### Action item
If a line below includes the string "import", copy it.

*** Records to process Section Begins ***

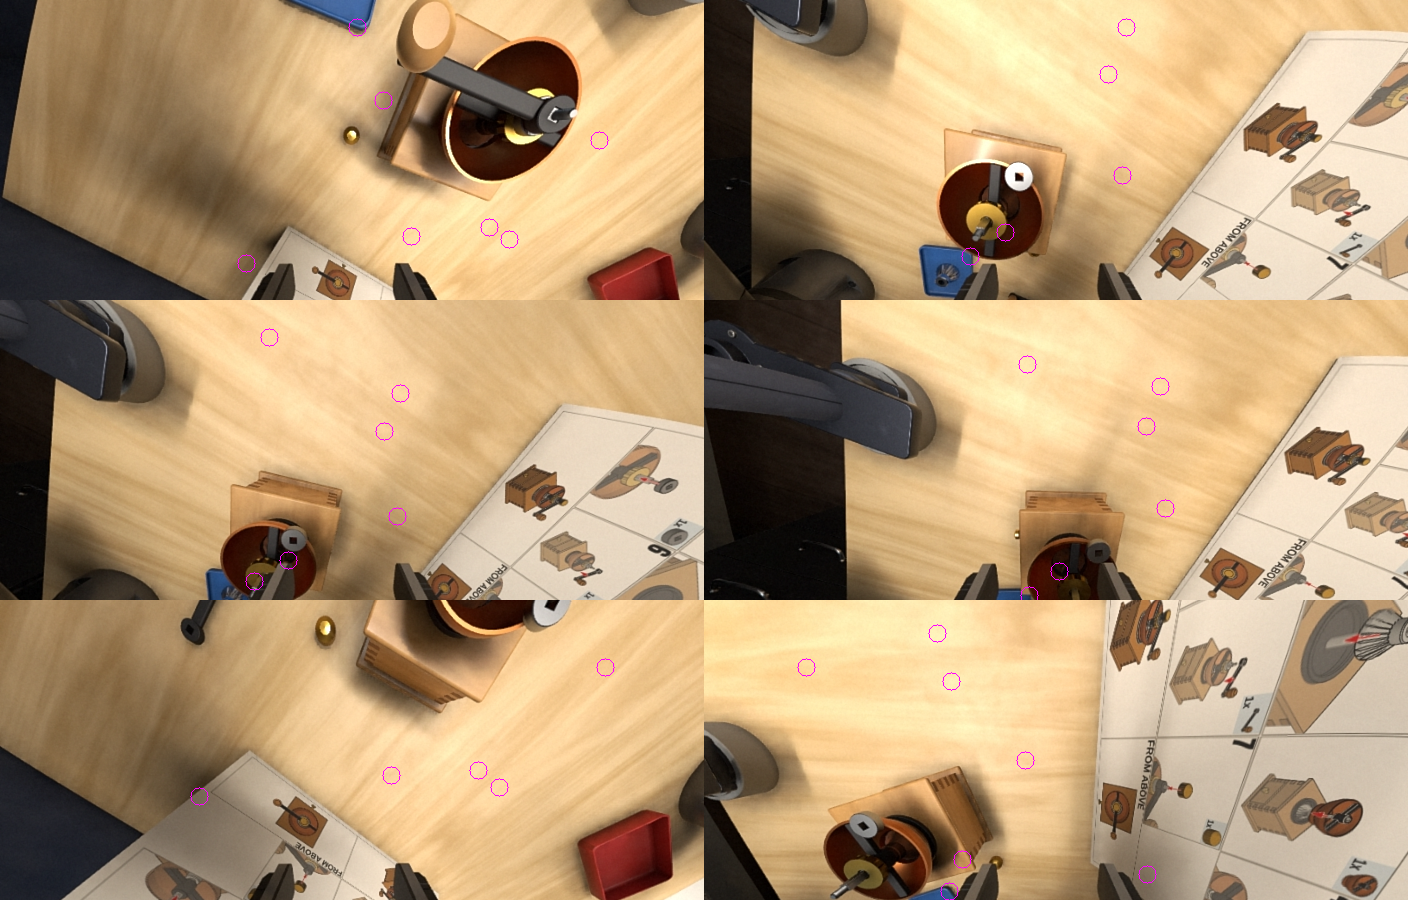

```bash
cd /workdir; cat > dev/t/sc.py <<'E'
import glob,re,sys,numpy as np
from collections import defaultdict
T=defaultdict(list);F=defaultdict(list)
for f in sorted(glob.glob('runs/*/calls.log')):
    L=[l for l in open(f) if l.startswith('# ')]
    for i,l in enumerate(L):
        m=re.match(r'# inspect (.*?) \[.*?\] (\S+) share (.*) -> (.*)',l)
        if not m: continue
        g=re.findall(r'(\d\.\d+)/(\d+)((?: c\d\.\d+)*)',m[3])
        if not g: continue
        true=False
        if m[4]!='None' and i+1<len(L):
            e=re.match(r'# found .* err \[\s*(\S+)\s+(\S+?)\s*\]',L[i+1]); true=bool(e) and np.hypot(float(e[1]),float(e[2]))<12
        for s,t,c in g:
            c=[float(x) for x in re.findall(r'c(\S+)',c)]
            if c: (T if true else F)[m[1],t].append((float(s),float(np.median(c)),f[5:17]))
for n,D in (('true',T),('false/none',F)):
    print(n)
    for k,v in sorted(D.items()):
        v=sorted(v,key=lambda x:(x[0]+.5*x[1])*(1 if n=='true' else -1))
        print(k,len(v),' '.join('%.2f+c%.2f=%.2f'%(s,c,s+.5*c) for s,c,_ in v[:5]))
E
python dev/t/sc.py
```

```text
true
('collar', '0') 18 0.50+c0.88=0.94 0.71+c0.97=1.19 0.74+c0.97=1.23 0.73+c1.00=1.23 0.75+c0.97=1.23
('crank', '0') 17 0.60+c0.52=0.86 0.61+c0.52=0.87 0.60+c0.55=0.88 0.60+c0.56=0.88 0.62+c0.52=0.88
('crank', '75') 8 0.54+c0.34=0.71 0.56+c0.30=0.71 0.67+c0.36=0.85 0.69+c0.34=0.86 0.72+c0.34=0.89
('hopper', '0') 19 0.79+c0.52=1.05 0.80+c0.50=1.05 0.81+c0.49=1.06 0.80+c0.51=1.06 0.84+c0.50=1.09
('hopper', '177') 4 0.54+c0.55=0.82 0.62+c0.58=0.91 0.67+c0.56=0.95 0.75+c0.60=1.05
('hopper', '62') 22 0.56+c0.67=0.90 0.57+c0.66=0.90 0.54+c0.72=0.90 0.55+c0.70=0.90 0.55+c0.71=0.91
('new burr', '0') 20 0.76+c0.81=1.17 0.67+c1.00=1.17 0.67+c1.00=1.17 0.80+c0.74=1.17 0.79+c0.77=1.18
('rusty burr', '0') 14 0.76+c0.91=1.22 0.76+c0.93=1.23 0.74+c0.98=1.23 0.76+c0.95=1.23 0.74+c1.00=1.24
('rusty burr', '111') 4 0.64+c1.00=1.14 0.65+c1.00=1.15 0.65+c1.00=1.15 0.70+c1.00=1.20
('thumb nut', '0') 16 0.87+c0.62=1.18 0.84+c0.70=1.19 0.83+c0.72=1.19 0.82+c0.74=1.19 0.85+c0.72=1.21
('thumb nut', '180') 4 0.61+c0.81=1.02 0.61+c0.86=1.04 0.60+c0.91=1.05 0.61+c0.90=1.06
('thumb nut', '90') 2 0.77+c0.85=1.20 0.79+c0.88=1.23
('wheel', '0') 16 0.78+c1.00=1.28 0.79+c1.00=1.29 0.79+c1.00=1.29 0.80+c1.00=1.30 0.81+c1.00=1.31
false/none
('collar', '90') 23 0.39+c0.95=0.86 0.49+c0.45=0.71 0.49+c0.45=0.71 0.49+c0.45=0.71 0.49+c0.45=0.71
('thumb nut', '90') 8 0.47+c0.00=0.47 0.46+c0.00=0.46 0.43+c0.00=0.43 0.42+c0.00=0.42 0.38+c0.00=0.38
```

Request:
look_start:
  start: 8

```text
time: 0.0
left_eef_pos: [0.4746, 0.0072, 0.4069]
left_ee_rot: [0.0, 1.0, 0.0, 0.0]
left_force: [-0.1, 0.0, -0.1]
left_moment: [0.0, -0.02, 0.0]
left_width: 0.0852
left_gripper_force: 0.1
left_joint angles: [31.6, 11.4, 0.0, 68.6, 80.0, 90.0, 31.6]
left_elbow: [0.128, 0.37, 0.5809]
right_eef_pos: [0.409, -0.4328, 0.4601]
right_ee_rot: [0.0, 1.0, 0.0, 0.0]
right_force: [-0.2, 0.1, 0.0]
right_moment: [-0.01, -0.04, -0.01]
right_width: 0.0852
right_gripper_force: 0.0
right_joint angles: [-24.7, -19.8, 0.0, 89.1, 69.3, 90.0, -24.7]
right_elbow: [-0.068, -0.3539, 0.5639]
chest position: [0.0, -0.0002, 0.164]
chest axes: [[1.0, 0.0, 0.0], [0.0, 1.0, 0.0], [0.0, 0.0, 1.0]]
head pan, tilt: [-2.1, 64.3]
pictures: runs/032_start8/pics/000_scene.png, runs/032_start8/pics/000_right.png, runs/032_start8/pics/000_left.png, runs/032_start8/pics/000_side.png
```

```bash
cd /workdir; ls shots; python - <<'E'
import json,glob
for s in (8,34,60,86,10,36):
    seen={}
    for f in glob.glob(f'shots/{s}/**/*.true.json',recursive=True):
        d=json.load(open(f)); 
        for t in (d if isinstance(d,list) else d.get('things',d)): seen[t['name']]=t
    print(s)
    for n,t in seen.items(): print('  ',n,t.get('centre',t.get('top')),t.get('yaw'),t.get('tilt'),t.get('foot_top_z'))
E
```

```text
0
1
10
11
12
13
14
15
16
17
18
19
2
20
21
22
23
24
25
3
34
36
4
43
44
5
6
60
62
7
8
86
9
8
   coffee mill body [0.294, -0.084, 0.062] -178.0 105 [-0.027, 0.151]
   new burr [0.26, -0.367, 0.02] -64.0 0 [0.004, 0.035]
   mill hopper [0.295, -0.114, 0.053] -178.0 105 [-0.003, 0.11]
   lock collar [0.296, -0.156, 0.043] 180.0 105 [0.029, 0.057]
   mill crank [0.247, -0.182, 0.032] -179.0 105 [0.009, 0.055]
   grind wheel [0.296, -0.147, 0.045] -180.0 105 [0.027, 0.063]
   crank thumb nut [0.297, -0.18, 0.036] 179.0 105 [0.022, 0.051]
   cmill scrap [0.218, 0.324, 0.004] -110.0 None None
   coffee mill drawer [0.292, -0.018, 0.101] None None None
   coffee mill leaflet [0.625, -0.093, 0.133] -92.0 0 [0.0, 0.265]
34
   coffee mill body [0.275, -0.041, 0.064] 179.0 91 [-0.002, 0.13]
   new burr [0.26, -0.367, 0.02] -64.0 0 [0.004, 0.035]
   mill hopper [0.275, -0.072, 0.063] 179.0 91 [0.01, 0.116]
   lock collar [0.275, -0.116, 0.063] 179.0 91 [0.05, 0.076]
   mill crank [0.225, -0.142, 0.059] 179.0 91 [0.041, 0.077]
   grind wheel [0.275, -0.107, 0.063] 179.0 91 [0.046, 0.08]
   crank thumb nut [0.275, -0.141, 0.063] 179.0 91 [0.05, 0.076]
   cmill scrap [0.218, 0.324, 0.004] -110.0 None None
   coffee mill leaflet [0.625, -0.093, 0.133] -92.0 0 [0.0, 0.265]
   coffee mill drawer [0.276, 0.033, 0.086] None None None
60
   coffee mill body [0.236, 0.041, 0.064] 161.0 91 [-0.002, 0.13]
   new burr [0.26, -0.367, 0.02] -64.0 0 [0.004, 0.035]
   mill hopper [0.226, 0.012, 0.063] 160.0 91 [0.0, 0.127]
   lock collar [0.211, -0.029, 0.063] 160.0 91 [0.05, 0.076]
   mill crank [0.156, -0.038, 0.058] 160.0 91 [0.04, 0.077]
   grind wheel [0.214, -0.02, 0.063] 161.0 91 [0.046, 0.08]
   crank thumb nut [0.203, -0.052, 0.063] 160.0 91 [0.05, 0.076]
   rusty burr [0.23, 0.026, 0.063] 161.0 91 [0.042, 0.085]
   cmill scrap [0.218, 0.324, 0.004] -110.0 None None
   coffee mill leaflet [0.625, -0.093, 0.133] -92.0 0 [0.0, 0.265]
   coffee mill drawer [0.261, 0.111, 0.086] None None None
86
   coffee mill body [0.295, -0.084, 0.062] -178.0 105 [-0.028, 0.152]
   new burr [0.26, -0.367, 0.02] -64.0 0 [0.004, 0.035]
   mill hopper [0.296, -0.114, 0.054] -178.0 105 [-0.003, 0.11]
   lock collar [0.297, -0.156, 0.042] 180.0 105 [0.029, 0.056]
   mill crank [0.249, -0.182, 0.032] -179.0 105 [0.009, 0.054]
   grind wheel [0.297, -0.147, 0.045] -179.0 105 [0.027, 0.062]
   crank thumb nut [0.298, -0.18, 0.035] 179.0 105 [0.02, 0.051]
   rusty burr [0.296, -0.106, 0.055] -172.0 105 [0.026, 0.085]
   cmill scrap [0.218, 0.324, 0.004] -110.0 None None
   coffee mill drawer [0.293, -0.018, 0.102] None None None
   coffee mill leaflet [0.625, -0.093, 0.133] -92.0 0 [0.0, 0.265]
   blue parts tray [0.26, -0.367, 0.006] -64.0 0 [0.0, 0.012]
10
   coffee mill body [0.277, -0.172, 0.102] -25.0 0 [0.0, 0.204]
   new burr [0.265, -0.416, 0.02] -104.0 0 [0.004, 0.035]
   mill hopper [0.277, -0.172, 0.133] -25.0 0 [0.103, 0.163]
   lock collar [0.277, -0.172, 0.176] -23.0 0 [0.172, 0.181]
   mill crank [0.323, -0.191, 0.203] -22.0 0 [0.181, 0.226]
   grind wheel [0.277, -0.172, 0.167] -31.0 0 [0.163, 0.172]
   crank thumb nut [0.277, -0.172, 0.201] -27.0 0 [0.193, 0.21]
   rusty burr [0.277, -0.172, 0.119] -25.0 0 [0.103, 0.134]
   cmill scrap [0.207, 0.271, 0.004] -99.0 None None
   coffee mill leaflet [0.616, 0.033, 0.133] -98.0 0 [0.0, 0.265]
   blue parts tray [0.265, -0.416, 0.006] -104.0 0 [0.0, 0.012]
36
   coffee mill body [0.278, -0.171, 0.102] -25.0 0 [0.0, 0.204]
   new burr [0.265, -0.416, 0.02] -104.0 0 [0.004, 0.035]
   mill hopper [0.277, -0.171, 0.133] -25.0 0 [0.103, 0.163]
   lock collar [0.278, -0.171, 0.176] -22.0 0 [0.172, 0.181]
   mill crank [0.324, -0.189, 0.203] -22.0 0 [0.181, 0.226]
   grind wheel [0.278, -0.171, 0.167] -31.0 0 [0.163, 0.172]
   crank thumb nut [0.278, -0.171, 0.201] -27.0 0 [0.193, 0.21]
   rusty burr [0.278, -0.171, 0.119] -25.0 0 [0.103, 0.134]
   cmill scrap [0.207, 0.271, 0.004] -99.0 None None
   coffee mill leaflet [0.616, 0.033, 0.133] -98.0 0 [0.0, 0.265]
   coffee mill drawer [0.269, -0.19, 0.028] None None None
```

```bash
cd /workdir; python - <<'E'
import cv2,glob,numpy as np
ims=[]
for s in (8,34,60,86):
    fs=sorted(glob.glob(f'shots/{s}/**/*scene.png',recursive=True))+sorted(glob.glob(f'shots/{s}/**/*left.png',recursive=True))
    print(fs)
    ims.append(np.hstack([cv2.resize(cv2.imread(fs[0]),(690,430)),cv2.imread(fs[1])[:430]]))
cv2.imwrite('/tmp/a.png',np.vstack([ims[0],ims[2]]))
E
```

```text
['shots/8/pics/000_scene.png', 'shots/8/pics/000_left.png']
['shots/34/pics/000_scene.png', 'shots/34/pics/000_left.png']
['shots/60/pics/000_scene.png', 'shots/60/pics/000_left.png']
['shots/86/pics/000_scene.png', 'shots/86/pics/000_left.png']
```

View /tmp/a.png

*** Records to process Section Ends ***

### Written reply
import glob,re,sys,numpy as np
from collections import defaultdict
import json,glob
import cv2,glob,numpy as np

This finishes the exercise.